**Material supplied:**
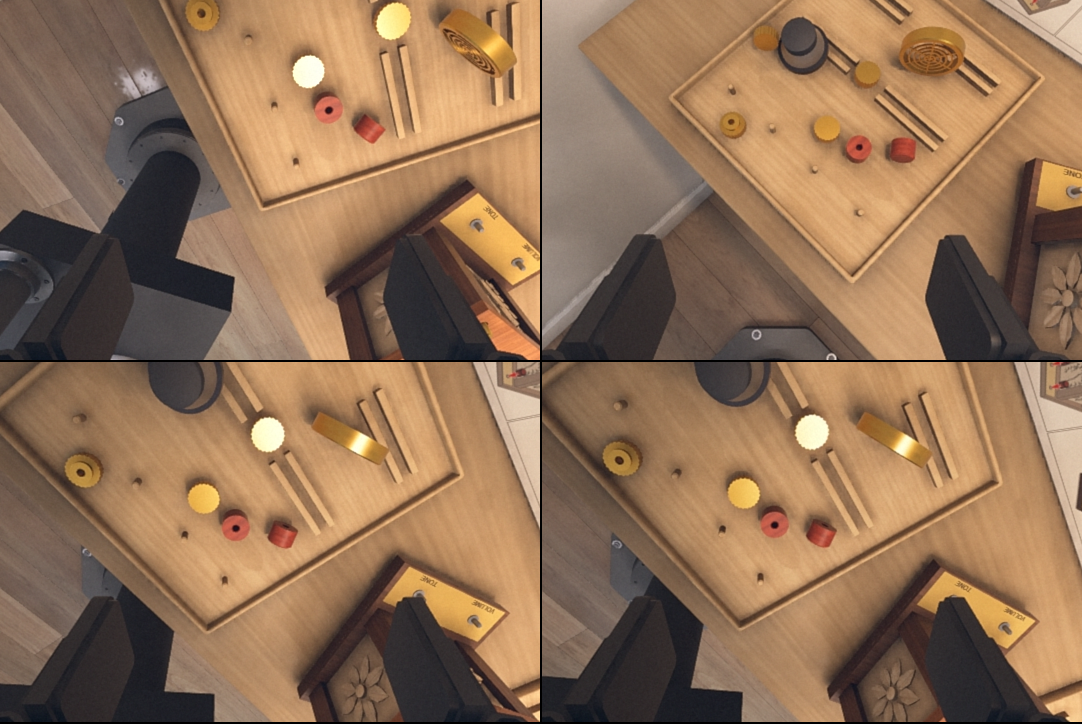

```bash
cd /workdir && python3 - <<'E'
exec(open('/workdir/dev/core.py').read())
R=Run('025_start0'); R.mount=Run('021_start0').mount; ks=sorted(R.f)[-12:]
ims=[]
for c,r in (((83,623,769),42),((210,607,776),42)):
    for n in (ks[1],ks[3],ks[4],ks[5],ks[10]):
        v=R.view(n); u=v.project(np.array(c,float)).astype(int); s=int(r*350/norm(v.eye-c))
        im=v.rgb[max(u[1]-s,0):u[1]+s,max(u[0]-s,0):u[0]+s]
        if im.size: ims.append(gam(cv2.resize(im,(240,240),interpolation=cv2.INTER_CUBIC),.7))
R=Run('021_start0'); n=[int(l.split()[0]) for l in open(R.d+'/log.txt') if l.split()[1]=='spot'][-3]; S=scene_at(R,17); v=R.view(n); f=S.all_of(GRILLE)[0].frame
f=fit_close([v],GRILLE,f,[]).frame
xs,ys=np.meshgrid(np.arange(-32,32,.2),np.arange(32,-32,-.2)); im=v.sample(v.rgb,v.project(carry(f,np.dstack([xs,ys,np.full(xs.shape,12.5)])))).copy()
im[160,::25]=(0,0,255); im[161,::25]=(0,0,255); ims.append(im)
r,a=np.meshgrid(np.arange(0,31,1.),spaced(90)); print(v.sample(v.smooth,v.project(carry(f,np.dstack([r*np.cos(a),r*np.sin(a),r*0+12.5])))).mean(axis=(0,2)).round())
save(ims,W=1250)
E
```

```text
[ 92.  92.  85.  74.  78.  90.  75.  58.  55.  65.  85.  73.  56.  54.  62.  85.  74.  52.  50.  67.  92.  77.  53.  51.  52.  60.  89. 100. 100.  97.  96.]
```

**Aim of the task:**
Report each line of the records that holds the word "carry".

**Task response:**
xs,ys=np.meshgrid(np.arange(-32,32,.2),np.arange(32,-32,-.2)); im=v.sample(v.rgb,v.project(carry(f,np.dstack([xs,ys,np.full(xs.shape,12.5)])))).copy()
r,a=np.meshgrid(np.arange(0,31,1.),spaced(90)); print(v.sample(v.smooth,v.project(carry(f,np.dstack([r*np.cos(a),r*np.sin(a),r*0+12.5])))).mean(axis=(0,2)).round())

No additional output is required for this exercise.